When you look back at your life, do you have an inkling of the chart you have drawn with your comings and goings? Do you have an insight into the atlas of your heart, what it was that drove you down the pathways you have actually charted? Wherever you are on that pathway, take a moment to check the atlas. Are you anywhere on the trail you originally intended to forge? Is all that for the better or is it time for a course correction? We can be the master of our own fortunes, ….or can we?

When I was wee one, my ambition was to be a cub-reporter for the Winnipeg Free Press. In those days the Press was one of the great newspapers in the world, with many of the world’s notables opining for us in its pages. I had stories to tell, messages to send, and I wanted to send them. I never even got close to that, distracted by my struggles to right the world’s ills, and ambushed by my drive to assemble some semblance of a professional status, I veered far off that course.

In my early years I saw myself as a willing sacrifice, ready to risk life and limb to achieve goals that were more important to me than my own life, my own future. I was a zealot for my causes. I always knew I was going to be a hero, that’s what I demanded of myself. I read about how to do that, learned about that, from the books I read in the library. Then I, unexpectedly, became the father of a child, and all that was nonsense to be put aside to achieve the humdrum. Not that I did not feel resentment that the fate I had brought upon myself had forced me to become an adult instead of a symbol.

Are you getting a picture; do you begin to see the outlines of the atlas of your life when you think a little more about it? If you are only part-way down the trail, checking the atlas, you may still not be far from the turn in the road that will make all the difference for you. Up until a few months ago, even in my latter eighties, I thought I still had time to achieve the wonders I dreamed of. Now I am beginning to wonder if my strength will hold out. So you see, by comparison, the world you dream of still remains to be your own personal oyster, the one with the big shiny pearl.

An atlas is a map. It can be useful to trace the path one has taken, but it can also be useful as a planning tool, permitting us to design the trail we wish to take. In the latter sense, isn’t it worthwhile to give some thought to determining the path one wishes to take. And of course, it is useful to have some idea of the point at which one wishes to arrive.

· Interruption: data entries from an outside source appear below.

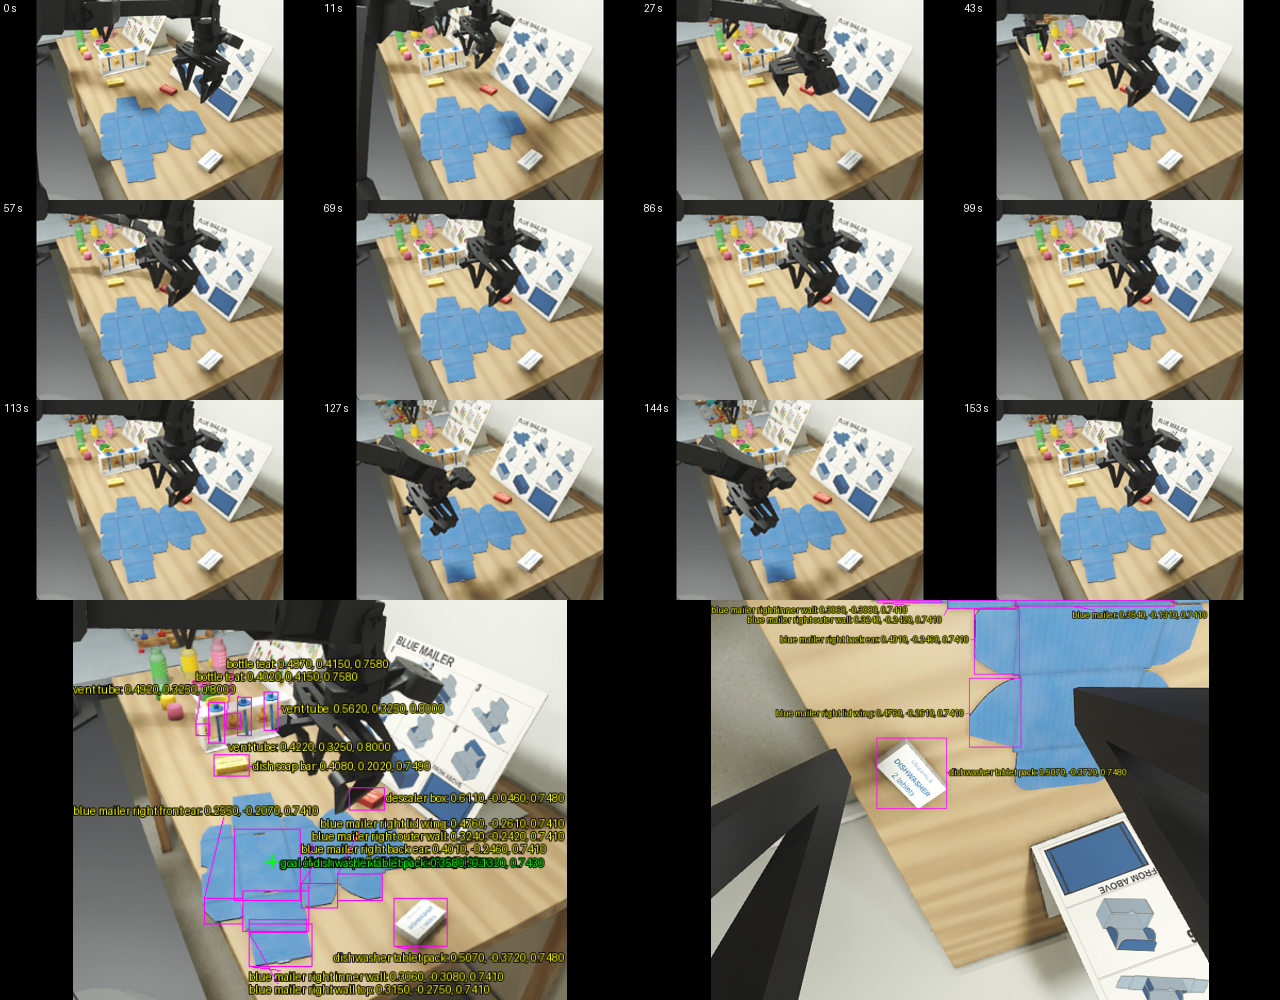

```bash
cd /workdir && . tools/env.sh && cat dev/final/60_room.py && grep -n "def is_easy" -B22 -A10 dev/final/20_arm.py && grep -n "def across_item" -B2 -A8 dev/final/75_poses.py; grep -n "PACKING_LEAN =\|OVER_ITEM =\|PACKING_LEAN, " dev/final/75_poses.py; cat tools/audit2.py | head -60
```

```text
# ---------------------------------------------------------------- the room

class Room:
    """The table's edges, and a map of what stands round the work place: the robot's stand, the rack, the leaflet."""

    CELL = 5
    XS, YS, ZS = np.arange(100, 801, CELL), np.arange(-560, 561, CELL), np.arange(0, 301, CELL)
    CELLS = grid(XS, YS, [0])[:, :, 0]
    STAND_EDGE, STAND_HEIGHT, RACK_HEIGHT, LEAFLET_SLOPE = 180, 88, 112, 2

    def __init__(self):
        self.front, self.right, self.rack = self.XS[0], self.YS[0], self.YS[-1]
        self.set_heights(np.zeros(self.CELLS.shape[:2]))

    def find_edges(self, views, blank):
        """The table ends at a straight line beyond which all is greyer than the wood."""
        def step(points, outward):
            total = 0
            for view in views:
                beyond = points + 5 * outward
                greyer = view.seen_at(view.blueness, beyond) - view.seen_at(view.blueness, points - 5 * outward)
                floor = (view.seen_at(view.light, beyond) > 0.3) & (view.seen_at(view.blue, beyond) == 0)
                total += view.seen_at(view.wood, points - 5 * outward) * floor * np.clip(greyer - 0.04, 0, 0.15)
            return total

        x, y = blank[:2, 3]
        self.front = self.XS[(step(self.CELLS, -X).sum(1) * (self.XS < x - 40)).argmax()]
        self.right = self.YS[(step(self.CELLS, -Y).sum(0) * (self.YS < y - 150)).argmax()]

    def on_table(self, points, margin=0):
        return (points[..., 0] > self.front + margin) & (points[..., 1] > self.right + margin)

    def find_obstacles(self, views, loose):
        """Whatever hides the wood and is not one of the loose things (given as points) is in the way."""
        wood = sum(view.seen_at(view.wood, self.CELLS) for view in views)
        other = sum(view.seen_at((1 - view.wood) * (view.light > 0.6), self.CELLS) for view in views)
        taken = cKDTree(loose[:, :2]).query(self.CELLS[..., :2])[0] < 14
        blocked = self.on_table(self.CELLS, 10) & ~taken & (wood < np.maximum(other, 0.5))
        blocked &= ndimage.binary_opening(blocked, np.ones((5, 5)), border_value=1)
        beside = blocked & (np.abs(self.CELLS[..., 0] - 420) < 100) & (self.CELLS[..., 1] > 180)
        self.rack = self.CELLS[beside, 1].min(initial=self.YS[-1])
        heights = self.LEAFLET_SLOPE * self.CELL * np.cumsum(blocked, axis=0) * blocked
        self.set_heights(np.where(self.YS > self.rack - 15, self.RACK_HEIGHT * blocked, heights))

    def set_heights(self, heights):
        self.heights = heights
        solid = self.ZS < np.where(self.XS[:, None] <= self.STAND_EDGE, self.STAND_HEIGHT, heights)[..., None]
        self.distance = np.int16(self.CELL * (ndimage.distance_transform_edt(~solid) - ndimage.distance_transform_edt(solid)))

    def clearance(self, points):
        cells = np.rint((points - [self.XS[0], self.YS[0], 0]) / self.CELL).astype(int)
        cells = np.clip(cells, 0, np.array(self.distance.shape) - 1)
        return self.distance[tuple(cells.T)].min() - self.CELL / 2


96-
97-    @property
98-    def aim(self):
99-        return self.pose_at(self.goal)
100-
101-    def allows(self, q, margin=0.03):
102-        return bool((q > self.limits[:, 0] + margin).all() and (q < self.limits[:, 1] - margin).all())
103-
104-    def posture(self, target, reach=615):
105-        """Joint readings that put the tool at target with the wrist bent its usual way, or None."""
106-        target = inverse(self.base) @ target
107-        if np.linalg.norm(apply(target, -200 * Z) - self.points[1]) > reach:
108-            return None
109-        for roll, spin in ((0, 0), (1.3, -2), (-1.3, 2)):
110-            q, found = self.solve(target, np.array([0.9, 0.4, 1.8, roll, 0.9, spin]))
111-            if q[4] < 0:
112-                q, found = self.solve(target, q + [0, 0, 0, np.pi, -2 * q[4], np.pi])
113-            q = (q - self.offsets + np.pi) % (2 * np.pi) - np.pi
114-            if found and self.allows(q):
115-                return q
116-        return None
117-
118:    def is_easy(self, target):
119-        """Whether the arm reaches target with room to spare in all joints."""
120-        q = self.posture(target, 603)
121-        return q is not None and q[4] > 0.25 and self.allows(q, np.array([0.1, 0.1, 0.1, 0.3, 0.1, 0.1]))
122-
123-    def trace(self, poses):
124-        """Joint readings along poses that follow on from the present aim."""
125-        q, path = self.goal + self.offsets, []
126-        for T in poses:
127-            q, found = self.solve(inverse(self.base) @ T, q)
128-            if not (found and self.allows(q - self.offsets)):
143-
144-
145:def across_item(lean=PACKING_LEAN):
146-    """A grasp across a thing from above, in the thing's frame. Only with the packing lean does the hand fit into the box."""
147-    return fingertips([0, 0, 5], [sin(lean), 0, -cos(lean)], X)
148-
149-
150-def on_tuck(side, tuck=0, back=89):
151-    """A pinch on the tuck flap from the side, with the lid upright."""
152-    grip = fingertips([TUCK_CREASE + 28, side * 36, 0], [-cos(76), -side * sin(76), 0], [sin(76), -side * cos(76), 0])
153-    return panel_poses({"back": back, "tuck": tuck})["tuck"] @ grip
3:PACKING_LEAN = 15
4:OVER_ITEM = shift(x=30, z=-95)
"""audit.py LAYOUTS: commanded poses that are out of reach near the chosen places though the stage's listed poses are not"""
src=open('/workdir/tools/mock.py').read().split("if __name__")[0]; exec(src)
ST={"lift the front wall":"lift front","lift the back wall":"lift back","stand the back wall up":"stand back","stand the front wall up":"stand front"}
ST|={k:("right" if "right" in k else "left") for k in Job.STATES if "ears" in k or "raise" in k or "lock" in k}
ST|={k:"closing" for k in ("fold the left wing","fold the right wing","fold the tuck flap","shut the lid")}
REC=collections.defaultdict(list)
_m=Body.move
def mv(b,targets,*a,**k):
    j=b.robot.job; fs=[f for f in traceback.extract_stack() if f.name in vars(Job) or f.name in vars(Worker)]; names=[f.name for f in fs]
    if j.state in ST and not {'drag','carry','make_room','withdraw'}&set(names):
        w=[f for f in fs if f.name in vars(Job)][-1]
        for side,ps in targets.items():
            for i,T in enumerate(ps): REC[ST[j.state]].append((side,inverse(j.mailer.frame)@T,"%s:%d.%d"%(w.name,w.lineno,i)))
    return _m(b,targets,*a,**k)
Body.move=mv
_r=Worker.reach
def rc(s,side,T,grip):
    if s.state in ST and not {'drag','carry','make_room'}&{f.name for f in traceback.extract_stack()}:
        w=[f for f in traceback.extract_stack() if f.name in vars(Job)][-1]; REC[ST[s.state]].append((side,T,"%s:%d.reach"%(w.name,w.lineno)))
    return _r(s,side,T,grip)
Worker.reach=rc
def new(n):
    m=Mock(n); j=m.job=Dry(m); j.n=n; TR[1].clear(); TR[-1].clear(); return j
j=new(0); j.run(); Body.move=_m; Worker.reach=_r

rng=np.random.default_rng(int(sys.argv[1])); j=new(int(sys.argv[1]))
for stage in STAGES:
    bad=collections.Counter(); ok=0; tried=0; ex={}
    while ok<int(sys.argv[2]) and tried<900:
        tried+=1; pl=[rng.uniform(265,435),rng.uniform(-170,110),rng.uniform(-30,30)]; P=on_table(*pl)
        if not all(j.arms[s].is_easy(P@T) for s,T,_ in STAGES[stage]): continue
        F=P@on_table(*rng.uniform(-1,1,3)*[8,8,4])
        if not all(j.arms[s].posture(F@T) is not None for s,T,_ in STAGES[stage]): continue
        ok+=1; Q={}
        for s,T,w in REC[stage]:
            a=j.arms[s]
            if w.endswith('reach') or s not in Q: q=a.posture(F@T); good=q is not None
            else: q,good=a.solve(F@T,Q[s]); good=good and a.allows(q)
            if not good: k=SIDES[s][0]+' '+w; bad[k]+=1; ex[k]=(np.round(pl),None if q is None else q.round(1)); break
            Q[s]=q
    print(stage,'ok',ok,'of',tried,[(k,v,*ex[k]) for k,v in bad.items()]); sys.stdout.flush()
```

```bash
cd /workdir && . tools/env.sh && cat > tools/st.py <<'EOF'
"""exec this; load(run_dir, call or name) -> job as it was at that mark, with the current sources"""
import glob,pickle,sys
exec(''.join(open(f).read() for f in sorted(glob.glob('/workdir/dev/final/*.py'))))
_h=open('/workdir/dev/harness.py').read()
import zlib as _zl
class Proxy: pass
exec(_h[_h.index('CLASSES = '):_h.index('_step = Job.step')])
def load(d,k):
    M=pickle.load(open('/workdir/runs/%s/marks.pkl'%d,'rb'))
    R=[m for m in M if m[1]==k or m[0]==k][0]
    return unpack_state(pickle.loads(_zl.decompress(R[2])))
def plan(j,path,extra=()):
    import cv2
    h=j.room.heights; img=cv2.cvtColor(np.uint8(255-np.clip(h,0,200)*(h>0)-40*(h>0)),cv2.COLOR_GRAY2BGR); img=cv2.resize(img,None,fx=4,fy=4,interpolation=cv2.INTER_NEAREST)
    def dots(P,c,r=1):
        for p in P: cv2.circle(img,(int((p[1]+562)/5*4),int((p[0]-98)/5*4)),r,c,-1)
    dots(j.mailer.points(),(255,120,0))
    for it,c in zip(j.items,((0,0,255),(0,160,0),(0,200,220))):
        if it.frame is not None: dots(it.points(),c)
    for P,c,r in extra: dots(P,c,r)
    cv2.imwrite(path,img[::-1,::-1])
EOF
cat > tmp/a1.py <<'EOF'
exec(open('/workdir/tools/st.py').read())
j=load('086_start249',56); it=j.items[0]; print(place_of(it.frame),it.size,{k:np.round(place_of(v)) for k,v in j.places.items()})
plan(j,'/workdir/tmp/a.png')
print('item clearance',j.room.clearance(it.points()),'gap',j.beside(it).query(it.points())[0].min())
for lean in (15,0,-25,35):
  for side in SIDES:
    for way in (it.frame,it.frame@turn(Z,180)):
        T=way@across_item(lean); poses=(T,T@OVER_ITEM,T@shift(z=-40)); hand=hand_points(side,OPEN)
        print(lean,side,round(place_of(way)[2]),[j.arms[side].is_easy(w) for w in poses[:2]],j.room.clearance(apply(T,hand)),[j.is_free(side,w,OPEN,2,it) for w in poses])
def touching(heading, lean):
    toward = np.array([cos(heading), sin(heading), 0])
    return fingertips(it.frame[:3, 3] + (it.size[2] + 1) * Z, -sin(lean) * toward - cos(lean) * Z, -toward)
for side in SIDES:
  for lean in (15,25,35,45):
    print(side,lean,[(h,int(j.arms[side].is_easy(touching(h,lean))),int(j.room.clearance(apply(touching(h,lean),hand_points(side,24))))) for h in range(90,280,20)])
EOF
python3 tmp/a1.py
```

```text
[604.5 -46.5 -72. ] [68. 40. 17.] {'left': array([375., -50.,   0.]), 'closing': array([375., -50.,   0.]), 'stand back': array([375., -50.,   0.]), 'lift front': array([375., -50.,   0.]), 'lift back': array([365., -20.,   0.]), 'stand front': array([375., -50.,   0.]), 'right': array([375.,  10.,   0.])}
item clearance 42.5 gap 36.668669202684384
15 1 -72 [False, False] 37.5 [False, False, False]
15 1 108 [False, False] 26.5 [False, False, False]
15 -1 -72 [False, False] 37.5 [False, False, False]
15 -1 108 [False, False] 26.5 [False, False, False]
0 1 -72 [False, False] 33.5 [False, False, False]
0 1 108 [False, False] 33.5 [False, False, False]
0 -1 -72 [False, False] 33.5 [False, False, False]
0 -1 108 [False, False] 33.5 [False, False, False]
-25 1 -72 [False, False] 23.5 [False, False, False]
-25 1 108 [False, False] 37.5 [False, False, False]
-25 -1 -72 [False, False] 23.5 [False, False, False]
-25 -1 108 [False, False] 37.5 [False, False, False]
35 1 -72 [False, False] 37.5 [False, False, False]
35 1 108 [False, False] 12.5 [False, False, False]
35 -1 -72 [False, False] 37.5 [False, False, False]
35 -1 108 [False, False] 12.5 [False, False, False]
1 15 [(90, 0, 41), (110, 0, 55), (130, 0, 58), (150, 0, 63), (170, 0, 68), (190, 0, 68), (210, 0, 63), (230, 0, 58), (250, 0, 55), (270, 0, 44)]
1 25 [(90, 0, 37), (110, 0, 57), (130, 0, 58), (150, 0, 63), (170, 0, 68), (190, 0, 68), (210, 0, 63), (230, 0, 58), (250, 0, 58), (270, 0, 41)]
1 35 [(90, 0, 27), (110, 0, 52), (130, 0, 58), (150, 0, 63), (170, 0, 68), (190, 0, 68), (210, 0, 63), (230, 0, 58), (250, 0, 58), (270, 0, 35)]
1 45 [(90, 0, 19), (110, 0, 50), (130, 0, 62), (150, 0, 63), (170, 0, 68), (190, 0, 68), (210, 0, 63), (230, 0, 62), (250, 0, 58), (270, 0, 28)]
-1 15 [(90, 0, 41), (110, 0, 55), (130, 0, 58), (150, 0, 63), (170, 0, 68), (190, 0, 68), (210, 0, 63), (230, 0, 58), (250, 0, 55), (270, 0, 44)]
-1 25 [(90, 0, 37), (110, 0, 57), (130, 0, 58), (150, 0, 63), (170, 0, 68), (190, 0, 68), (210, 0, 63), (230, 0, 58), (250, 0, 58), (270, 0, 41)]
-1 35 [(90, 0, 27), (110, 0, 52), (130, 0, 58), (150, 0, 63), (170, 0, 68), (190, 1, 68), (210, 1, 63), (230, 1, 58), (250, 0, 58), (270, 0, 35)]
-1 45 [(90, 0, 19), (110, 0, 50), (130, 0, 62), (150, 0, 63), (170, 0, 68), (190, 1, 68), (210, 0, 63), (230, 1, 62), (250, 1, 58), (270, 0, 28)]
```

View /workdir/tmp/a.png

It doesn’t hurt to have lofty goals. Why not dream big, while one is dreaming. Life has a habit of coming down hard on us if we dream wildly, but there is no limit to what determination and grit can allow us to accomplish. If we want hard enough, then try, try and trying again can find chinks for us in the armor of the future. We all know about those who became an overnight success after twenty years of trying and trying again.

So, isn’t it always a good idea to check where one is on the atlas of one’s life. It’s always a good idea to see where you are on the atlas; whether it’s time, maybe, for a course correction, or a change in the plan of attack. This could be unconscious, instinctive or an act of will. I wish I could say I offered a good example in this respect. I always responded to my gut. Whenever I could no longer stomach the situation I was in, or I saw what seemed like an opportunity I could not refuse myself, I would jump, even if it looked like I was jumping into a fire-storm. I always managed to come out relatively unscathed.

My atlas is the one I look back on rather than the one I designed and followed. There was a rough plan, but my life followed the atlas of my heart more than any plan.

All of us have our passions. Consciously, they are often what drives us in the directions we choose. They may be ambitions, or people, or causes, that capture our hearts. They may the motivations for our actions, but the element that may binds us to places we arrive at may be much different than the things that hold us in the places where we are. Don’t we all need that agonizing re-appraisal to determine whether we stay or go? Don’t we need some exercise of will in determining the traceries that our lives make on that atlas? Otherwise we are merely buffeted about by external forces without any personal control over our destiny. Can we live with that?

This is a message from a survivor. Those less fortunate are no longer present, or, will not be eager to engage in the conversation. Those still on the trail can, perhaps, usefully think about the propositions espoused, or continue happily on their way in the full confidence that they have everything well in hand.

Godspeed!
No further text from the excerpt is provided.